Background: Sodium iodide symporter (NIS) is pivotal to iodide transport, and essential for therapeutic and imaging applications in differentiated thyroid cancer (DTC). However, its efficacy is often compromised by diminished activity at the plasma membrane (PM). We aimed to design a new high-throughput platform for screening drugs capable of enhancing endogenous NIS activity. Thus, we inserted an 11 amino acid HiBiT luminescence tag into 6 different locations within three extracellular loops of NIS and appraised their impact on radioiodine uptake.

Methods: HiBiT tag was inserted within the 1st, 3rd and 6th extracellular loops of NIS, at positions adjacent to Leucine-85, Glycine-214, Threonine-221, Cysteine-483, Aspartic acid-513, and Arginine-516. All 6 constructs were transiently transfected and appraised via radioiodine uptake assays, Western blotting, and Nano-Glo extracellular detection, to validate their impact on NIS expression and function, in the presence and absence of drugs known to modulate NIS function.
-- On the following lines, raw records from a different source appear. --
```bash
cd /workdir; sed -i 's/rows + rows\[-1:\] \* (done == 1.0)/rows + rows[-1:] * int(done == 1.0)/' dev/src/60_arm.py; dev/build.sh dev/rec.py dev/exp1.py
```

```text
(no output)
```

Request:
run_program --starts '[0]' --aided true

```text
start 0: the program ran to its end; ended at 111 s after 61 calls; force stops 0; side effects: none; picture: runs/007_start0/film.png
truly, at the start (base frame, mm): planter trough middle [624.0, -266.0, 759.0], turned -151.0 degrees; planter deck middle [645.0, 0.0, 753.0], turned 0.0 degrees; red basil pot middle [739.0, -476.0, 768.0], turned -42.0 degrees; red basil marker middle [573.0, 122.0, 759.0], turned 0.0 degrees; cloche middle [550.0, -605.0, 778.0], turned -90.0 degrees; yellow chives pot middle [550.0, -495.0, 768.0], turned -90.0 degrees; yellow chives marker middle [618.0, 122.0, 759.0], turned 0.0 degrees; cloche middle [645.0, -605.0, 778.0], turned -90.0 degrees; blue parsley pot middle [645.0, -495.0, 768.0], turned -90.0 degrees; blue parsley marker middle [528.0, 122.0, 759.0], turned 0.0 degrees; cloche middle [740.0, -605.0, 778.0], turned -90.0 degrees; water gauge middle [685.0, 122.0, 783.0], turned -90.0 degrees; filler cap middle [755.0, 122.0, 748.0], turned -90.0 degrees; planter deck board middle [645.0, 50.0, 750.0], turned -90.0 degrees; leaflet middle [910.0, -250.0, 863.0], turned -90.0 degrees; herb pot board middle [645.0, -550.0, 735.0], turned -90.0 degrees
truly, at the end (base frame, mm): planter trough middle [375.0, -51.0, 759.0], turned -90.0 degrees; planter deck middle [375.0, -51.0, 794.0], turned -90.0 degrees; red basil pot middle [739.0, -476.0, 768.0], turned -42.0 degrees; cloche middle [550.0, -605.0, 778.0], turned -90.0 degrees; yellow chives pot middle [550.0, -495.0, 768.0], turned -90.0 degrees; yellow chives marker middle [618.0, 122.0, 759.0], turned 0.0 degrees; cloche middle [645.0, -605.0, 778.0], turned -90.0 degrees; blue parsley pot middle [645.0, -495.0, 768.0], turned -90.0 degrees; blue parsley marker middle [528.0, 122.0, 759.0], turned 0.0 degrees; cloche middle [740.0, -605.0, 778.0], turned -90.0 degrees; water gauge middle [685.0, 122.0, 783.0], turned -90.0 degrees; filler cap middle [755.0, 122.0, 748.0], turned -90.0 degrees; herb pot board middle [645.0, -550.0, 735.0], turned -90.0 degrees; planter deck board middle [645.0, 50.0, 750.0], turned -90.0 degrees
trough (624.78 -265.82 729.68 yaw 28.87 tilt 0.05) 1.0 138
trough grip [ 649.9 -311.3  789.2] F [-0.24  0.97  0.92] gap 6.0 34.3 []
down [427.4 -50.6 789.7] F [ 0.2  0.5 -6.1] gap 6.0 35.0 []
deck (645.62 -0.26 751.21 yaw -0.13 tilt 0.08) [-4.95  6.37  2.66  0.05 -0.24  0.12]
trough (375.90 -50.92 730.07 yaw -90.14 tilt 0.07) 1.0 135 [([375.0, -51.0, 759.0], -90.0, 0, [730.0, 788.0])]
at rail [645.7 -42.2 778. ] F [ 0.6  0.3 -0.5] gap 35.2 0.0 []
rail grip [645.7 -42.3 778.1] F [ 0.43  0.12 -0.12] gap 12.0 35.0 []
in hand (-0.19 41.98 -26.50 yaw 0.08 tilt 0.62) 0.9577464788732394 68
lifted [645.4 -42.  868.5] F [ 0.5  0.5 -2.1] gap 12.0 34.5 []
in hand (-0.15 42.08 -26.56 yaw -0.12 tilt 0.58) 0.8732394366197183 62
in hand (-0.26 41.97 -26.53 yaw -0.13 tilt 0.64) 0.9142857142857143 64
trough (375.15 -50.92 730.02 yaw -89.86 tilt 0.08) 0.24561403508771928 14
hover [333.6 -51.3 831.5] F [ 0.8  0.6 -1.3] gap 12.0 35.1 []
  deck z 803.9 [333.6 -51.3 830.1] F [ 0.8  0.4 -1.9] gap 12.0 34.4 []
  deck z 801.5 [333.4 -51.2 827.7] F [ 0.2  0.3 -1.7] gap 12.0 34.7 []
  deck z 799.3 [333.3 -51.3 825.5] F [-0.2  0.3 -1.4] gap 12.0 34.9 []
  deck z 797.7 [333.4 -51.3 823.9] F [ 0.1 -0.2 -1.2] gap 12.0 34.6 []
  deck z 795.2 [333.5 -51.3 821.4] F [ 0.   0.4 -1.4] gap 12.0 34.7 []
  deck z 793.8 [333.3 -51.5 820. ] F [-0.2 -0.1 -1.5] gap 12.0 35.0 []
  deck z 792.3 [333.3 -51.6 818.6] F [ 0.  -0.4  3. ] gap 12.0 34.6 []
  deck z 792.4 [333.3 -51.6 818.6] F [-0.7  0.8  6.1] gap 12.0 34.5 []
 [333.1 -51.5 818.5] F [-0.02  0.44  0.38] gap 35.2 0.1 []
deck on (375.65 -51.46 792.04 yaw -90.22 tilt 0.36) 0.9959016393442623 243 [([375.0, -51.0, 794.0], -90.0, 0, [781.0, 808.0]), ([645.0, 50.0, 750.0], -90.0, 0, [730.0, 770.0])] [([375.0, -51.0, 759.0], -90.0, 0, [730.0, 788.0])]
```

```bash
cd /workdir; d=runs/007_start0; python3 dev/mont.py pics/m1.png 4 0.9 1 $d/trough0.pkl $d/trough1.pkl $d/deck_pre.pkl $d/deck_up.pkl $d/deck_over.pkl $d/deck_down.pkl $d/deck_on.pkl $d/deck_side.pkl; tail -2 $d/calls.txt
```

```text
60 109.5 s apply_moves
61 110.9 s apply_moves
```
Results: Three plasmids retained functional iodide uptake in both TPC1 and Hela cells. Specifically, positions Cysteine-483, Aspartic acid-513, and Arginine-516 transported iodide, with increases of 2.8-fold, 3.9-fold, and 2.6-fold in TPC1 cells, and 6.1-fold, 6.9-fold, and 6.6-fold in Hela cells, respectively, compared to the pcDNA 3.1 vector (P<0.05 in TPC1; P<0.01 in Hela). Luminescence assays reinforced these findings, confirming that HiBiT-tagged NIS correctly localised to PM. Drug treatments – including the HDACi SAHA – induced parallel increases in iodide uptake and luminescence, confirming functionality of HiBiT-tagged NIS.

Implications: These proof-of-principle data suggest that HiBiT-tagging of NIS, particularly within the 6^th extracellular loop, represents a viable strategy for progressing to CRISPR-mediated gene editing to facilitate the development of cell lines with endogenously tagged NIS, and hence novel high-throughput drug screening. This would pave the way for the first HTS of endogenous NIS activity, with the ultimate potential to improve therapeutic strategies for patients with refractory thyroid cancer.